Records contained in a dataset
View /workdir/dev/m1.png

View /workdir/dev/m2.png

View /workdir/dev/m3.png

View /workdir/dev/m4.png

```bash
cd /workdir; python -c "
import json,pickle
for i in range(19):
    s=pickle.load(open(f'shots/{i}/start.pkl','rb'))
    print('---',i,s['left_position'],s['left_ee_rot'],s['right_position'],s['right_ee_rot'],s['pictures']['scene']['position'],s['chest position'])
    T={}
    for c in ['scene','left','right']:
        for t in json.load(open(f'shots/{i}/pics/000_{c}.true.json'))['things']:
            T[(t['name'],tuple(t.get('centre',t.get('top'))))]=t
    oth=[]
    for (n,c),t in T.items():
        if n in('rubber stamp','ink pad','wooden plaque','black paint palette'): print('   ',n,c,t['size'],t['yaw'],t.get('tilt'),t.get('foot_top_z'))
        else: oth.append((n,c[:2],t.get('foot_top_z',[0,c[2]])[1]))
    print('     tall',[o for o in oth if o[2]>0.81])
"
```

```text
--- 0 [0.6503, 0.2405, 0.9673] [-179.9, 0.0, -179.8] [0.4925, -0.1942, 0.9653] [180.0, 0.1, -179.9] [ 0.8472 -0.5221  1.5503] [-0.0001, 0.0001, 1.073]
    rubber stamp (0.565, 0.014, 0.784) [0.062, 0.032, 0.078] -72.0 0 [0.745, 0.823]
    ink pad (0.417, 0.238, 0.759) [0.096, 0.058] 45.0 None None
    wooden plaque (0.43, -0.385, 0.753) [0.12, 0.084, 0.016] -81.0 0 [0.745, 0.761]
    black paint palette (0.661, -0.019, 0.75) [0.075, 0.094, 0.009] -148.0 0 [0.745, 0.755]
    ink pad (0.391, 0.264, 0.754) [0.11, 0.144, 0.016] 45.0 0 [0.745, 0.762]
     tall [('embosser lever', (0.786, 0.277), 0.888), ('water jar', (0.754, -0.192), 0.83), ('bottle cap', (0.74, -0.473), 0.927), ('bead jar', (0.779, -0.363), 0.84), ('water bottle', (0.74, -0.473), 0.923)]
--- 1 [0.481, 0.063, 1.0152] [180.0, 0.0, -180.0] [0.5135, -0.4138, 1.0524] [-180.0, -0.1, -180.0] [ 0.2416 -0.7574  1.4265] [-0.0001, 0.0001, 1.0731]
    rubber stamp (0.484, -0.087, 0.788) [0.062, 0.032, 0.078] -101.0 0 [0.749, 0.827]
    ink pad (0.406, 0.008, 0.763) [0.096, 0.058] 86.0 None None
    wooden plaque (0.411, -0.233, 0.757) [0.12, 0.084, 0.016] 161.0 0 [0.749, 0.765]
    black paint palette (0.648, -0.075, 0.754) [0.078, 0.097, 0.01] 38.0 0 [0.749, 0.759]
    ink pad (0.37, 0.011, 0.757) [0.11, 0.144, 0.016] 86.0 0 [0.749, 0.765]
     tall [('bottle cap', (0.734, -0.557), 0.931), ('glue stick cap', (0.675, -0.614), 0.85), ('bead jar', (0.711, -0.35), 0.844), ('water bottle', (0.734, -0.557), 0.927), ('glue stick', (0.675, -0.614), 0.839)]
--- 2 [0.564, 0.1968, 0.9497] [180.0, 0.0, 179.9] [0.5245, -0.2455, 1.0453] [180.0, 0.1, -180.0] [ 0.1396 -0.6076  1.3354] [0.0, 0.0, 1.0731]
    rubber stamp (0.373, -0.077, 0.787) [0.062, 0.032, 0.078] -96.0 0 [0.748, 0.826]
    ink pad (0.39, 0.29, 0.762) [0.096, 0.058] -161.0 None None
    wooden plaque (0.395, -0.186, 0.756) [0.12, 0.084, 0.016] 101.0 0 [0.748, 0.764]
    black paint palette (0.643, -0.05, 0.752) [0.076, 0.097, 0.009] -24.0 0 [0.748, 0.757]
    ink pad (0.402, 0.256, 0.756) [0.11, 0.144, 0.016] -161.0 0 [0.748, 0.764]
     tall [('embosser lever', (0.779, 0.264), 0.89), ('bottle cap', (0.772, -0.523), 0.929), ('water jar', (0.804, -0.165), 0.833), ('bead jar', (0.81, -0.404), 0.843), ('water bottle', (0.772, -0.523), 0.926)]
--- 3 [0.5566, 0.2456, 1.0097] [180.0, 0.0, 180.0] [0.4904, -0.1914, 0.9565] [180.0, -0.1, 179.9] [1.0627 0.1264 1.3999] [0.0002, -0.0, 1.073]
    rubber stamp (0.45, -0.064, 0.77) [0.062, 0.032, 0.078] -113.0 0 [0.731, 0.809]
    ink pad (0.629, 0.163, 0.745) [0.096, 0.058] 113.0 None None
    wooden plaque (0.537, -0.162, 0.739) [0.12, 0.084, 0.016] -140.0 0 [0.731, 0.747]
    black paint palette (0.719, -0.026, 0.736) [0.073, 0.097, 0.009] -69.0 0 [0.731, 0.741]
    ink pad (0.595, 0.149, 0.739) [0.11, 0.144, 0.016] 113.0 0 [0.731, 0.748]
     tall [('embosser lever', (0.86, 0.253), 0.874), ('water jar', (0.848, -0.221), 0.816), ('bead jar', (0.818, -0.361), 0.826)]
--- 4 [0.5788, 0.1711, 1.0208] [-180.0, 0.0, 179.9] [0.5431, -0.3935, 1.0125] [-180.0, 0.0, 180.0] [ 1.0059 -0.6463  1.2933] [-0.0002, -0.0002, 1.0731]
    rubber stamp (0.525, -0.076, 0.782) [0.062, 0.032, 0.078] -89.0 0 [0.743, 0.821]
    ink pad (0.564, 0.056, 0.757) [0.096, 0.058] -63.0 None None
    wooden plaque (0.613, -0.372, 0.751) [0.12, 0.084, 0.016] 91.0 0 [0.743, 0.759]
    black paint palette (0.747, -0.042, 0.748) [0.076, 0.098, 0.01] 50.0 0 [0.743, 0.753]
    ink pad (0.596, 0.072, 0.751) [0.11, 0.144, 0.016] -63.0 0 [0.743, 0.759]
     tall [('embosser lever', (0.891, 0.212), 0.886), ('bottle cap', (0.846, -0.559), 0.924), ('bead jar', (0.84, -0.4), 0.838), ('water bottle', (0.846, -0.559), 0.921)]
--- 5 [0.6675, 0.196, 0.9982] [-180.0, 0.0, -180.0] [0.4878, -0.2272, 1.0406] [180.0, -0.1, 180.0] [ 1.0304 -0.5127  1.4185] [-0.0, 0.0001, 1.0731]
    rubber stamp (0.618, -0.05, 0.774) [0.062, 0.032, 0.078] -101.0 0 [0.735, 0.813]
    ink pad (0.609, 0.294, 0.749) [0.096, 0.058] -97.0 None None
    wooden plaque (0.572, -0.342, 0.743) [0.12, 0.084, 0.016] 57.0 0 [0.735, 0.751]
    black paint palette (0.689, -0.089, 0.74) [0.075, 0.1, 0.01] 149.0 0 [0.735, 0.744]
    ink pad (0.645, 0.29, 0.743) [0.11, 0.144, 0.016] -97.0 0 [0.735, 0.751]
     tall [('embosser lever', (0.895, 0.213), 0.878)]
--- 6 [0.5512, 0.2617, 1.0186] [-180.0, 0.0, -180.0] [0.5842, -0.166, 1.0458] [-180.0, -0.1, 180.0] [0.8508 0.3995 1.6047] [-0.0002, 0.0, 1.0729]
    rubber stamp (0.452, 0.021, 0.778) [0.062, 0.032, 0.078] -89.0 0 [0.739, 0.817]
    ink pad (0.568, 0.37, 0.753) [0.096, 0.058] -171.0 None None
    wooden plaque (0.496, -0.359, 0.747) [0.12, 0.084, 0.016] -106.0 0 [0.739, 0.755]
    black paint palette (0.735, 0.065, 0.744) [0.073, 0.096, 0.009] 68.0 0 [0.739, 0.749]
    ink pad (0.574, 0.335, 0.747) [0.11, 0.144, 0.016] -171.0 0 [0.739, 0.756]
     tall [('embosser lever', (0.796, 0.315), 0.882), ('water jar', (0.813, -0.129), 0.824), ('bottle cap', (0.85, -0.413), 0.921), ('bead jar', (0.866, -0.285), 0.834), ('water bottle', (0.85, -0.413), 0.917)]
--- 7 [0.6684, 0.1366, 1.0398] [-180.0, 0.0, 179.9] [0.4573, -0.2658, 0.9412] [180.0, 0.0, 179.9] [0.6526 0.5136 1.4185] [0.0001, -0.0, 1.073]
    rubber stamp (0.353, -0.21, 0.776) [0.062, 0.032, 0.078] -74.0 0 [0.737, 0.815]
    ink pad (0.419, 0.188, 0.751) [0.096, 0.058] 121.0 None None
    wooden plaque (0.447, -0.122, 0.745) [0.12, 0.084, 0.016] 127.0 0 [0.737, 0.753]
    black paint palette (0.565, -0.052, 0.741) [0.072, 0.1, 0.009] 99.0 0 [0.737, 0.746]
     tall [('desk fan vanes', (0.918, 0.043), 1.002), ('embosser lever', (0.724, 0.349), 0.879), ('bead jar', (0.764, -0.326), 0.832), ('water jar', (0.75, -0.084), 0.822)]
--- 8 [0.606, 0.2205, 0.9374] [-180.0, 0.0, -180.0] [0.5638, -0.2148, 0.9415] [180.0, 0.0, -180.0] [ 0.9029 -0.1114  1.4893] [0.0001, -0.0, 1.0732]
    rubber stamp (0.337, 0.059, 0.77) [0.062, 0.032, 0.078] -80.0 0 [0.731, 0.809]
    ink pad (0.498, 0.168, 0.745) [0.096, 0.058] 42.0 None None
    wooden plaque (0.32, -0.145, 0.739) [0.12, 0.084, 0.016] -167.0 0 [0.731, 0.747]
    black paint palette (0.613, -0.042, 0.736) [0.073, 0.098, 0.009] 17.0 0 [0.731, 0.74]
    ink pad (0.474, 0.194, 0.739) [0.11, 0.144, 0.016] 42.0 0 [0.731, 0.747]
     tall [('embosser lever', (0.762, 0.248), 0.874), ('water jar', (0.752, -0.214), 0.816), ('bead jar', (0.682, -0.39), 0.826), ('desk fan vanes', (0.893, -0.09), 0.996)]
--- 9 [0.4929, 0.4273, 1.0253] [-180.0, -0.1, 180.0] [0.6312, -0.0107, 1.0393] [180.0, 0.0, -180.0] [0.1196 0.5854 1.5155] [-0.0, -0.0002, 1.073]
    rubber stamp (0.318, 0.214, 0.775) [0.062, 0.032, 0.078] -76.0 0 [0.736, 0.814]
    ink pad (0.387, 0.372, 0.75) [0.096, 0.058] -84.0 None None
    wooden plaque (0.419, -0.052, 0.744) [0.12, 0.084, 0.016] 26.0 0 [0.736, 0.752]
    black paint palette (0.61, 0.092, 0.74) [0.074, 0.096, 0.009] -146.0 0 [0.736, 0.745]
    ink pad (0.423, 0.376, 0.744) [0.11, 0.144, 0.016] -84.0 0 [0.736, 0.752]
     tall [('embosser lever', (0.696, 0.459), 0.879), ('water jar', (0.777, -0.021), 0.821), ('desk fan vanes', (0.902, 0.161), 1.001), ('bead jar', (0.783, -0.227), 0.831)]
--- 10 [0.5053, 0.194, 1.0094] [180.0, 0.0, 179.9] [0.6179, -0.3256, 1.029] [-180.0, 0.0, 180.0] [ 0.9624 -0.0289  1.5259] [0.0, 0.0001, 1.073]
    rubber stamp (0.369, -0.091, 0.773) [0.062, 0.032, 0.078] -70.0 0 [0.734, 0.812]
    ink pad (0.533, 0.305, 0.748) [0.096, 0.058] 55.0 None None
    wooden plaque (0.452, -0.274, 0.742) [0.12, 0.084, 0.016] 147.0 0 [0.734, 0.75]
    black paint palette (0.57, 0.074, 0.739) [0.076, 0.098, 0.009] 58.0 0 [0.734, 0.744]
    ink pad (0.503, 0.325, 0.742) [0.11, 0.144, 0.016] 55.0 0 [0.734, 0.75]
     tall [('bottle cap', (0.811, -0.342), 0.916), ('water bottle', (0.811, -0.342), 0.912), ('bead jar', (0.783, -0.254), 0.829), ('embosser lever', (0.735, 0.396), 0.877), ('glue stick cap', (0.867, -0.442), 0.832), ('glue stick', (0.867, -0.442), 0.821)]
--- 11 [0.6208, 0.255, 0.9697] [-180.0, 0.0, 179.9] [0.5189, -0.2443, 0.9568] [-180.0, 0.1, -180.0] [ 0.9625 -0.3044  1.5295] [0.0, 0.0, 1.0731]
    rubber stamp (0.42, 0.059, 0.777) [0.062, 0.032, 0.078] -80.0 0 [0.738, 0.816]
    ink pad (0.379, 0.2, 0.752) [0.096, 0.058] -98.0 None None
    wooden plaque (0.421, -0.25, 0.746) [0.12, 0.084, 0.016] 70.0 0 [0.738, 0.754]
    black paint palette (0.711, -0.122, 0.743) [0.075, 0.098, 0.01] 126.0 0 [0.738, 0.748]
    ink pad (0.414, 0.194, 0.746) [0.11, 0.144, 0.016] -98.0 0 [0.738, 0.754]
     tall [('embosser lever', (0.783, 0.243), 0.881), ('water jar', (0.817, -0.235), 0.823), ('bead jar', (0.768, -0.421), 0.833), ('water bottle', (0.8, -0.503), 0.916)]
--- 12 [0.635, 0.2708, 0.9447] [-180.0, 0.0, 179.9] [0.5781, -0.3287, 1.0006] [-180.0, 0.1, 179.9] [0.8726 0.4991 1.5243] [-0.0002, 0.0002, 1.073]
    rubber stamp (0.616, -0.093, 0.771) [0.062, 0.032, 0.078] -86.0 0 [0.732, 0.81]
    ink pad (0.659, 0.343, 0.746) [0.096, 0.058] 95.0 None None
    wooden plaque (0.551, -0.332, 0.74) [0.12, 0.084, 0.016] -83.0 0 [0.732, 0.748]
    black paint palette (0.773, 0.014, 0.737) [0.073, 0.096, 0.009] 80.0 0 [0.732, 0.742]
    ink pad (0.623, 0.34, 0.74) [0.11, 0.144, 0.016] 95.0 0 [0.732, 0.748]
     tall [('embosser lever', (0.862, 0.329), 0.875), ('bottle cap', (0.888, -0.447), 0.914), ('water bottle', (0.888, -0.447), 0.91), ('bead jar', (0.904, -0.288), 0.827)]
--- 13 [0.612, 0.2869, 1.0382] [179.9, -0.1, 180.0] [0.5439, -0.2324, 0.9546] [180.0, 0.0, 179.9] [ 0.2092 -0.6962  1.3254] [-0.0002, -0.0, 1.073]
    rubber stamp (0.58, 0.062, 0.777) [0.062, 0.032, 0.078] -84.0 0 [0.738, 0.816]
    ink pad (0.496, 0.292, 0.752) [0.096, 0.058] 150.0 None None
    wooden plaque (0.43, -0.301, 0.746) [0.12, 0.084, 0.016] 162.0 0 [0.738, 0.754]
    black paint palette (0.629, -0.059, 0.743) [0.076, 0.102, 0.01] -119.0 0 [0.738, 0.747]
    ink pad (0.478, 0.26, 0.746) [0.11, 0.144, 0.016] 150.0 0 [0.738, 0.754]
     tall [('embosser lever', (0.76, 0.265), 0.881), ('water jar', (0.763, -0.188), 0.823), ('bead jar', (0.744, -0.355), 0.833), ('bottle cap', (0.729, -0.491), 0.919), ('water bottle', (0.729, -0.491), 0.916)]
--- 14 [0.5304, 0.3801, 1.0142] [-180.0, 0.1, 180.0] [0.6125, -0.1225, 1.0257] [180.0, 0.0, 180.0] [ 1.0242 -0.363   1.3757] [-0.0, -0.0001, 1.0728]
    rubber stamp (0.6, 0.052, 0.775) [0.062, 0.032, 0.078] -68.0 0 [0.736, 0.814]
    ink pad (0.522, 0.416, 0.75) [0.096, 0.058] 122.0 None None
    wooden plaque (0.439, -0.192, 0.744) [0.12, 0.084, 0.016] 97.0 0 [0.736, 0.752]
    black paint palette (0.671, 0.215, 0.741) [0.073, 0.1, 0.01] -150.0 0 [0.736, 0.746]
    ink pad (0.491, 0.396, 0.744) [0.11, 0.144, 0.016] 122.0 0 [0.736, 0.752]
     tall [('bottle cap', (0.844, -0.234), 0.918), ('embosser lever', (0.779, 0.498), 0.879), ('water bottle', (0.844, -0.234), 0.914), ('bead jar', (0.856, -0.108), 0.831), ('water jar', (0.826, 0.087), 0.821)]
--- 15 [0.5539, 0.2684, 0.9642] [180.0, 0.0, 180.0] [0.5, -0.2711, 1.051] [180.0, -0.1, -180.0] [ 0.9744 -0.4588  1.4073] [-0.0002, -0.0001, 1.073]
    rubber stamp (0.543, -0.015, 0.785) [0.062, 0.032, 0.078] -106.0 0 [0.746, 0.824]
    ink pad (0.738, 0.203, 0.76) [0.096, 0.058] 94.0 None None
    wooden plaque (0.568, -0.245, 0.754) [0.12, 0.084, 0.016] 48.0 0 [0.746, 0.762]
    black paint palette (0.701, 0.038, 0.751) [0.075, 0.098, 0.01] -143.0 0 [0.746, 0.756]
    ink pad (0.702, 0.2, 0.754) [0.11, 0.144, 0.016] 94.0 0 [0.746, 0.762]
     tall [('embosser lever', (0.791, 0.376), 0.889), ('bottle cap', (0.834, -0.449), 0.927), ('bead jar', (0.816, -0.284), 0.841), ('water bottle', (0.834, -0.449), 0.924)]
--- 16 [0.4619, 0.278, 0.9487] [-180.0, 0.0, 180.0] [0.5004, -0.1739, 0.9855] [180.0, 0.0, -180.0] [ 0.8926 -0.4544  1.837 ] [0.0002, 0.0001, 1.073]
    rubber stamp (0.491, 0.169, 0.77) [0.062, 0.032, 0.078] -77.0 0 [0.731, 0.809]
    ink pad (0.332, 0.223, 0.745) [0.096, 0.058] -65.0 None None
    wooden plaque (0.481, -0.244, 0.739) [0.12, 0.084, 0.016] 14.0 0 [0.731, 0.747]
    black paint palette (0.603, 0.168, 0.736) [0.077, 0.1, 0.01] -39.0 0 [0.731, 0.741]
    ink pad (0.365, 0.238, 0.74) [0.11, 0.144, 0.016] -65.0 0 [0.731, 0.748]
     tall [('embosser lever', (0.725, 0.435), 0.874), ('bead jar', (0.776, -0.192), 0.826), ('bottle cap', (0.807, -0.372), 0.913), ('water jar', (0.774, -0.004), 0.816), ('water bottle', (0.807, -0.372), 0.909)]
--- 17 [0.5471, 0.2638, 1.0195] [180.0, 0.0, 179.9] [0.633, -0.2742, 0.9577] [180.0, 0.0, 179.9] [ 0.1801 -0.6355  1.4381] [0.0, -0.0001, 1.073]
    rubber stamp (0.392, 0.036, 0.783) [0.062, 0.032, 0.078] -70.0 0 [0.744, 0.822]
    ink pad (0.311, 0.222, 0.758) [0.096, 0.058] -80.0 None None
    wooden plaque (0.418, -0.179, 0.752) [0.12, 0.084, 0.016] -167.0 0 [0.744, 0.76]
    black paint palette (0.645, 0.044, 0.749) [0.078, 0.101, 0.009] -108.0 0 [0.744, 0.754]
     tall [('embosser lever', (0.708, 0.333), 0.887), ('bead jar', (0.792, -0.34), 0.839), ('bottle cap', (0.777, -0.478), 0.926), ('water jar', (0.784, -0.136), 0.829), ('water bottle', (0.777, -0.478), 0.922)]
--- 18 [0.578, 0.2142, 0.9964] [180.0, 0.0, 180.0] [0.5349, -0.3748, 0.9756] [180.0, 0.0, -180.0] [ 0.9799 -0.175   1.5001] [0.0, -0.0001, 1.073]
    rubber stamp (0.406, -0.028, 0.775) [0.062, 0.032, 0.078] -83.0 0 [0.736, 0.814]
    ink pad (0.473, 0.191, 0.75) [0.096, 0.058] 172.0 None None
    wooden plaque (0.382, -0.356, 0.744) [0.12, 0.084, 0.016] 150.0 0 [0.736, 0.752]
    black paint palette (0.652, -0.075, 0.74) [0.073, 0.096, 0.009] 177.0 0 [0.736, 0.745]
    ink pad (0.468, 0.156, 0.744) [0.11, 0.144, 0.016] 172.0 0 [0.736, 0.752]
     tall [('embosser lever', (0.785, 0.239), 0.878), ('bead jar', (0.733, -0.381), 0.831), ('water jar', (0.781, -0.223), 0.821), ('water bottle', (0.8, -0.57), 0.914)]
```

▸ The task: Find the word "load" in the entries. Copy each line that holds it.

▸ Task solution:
    s=pickle.load(open(f'shots/{i}/start.pkl','rb'))
        for t in json.load(open(f'shots/{i}/pics/000_{c}.true.json'))['things']:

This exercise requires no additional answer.